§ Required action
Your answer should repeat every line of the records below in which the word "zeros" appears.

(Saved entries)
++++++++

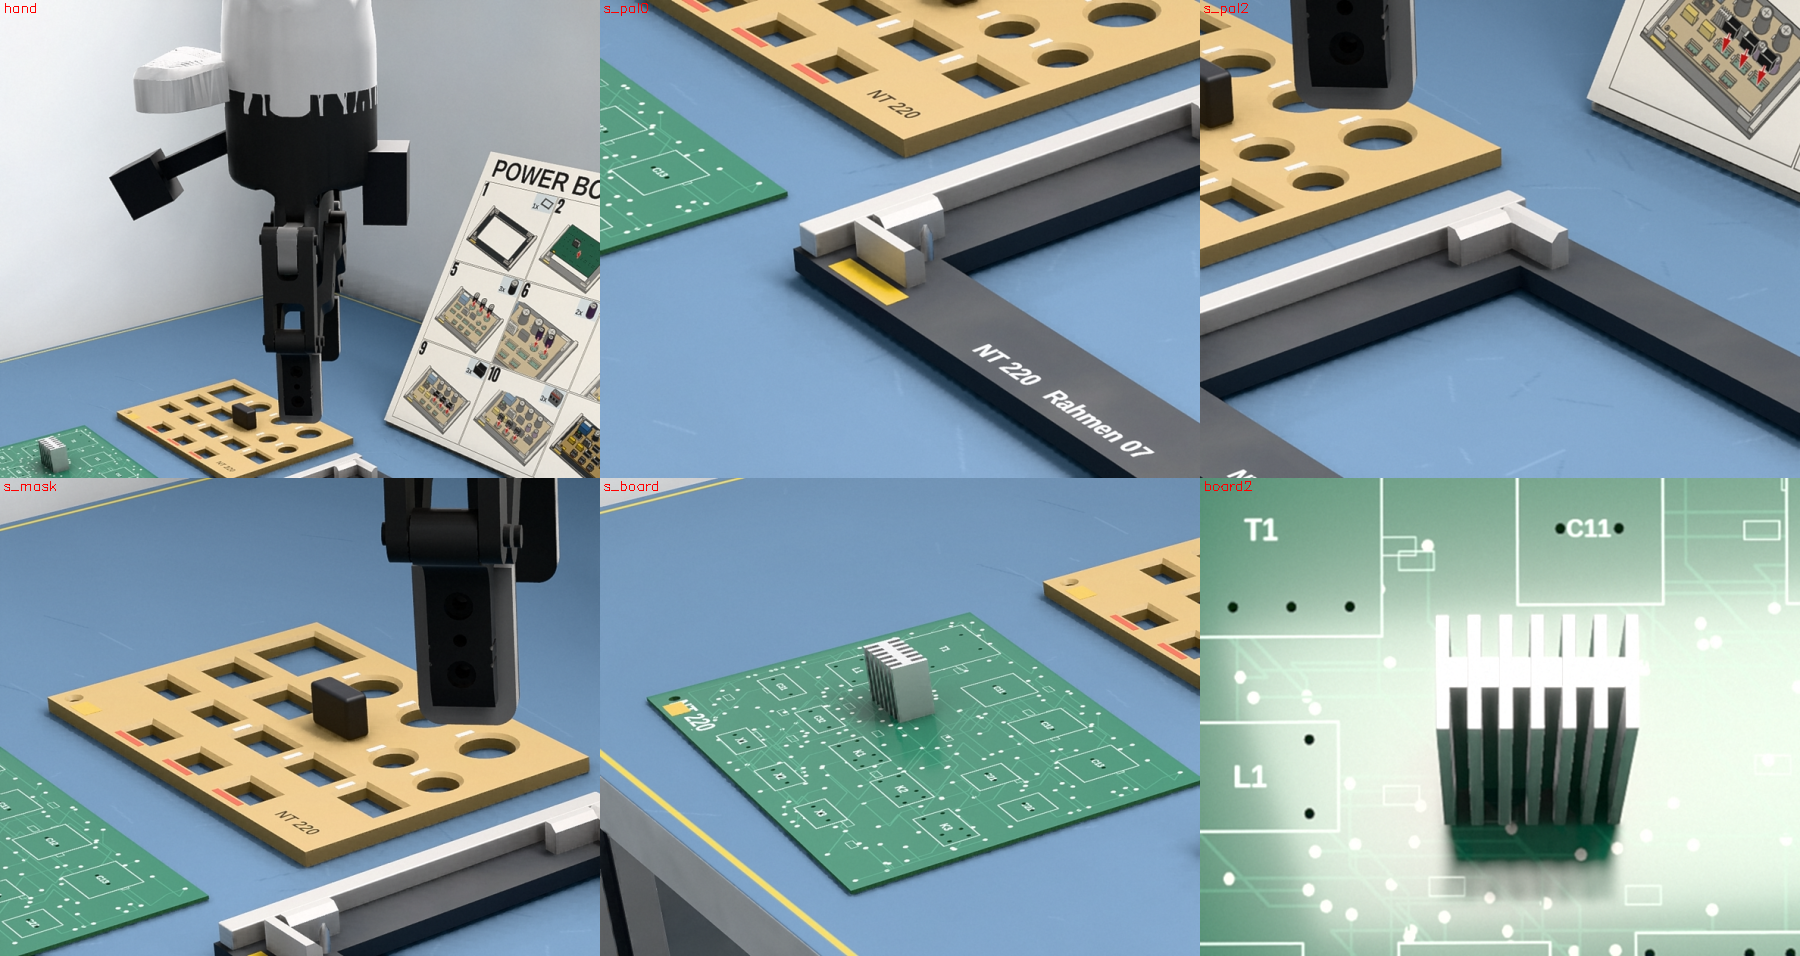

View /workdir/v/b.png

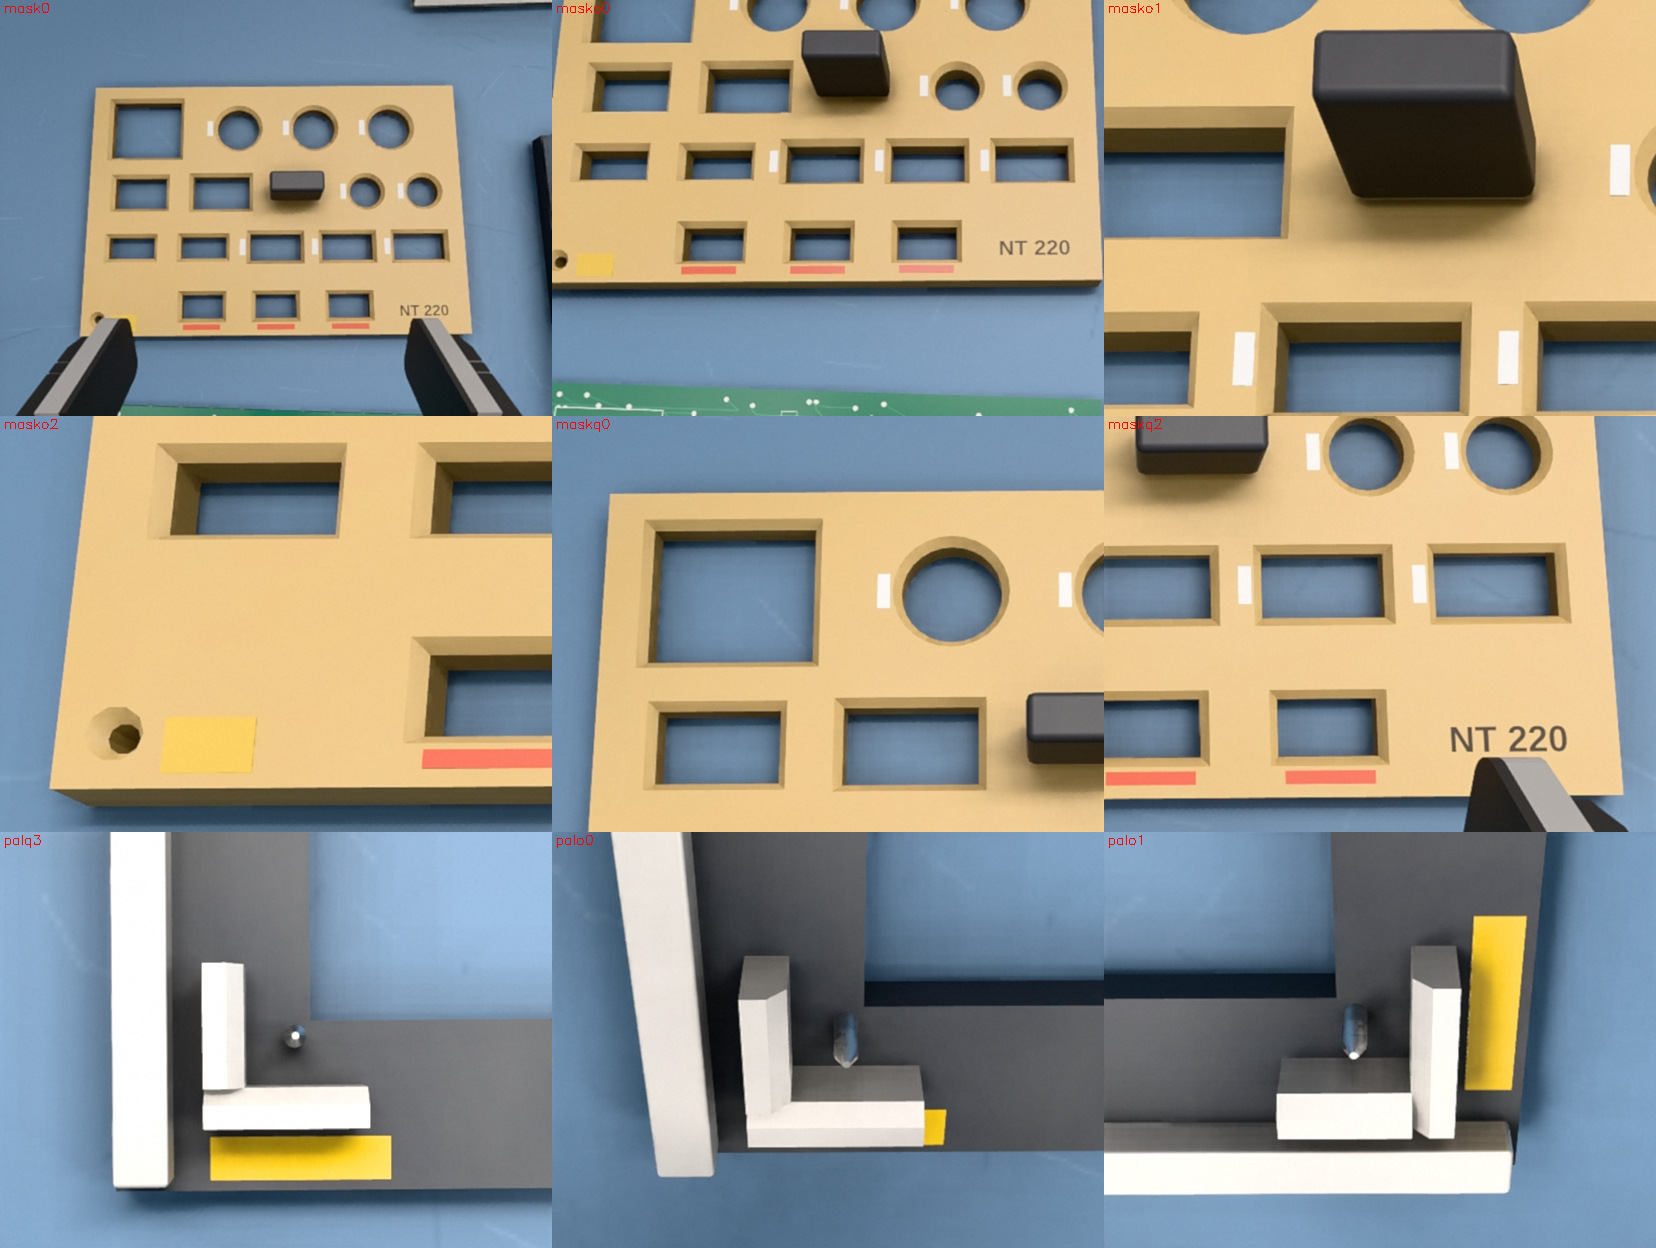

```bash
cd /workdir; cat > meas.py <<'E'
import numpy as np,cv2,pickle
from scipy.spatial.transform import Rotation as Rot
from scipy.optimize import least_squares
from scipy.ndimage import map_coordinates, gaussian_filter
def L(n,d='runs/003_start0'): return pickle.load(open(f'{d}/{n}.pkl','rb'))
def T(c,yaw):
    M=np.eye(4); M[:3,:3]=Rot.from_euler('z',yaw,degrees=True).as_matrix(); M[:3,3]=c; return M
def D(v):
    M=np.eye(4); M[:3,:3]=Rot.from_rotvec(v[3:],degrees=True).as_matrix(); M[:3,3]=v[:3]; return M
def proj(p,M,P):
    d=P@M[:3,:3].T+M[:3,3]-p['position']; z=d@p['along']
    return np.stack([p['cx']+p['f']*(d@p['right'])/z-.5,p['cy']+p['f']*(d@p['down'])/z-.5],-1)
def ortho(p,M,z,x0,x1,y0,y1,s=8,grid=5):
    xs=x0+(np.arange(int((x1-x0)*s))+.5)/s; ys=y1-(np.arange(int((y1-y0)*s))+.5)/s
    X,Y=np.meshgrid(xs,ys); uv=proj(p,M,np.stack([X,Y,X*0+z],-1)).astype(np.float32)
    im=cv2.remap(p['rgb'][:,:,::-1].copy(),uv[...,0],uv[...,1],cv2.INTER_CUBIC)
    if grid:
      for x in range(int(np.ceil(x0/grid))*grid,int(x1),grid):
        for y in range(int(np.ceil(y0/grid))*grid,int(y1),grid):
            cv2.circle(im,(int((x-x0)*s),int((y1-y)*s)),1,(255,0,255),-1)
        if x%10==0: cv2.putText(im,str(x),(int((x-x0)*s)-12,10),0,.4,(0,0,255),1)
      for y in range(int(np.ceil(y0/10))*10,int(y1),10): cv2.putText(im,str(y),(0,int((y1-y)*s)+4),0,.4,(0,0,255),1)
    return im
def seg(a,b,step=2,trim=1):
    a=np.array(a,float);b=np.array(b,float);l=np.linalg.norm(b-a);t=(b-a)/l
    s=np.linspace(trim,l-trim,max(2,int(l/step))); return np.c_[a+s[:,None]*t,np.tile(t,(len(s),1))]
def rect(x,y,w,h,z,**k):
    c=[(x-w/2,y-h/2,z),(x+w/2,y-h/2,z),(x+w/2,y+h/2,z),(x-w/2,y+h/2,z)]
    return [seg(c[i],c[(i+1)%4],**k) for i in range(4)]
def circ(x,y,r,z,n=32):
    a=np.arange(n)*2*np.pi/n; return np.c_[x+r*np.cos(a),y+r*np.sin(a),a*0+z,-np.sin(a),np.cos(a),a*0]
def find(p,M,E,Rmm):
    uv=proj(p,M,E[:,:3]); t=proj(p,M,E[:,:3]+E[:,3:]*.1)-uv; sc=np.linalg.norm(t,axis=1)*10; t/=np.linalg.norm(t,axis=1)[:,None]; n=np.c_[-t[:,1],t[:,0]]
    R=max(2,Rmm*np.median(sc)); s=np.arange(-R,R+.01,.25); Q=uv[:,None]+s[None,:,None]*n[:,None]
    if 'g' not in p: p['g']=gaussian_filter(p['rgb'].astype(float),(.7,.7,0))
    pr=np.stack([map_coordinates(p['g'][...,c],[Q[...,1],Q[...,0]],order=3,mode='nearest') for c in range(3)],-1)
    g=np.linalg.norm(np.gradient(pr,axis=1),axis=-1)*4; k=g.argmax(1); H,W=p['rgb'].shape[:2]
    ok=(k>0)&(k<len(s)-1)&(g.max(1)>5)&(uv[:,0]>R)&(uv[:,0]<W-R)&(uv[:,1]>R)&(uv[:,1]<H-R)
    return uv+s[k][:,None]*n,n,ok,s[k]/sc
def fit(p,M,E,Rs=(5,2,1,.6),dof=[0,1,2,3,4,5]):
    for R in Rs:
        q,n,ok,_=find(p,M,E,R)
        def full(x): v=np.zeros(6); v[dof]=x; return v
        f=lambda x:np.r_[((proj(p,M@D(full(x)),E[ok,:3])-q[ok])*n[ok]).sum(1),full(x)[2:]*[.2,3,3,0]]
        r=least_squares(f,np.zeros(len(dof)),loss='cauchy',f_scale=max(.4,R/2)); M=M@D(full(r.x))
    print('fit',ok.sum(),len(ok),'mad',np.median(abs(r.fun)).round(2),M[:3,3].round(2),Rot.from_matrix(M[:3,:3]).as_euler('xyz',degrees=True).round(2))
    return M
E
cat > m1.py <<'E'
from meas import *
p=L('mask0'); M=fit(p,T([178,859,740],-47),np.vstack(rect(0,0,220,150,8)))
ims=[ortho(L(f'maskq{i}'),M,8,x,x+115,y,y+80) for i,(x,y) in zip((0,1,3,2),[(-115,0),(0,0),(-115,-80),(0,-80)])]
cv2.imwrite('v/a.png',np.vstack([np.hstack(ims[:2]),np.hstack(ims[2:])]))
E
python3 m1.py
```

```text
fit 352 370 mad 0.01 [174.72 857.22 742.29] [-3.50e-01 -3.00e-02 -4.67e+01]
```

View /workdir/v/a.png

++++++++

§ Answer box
        def full(x): v=np.zeros(6); v[dof]=x; return v
        r=least_squares(f,np.zeros(len(dof)),loss='cauchy',f_scale=max(.4,R/2)); M=M@D(full(r.x))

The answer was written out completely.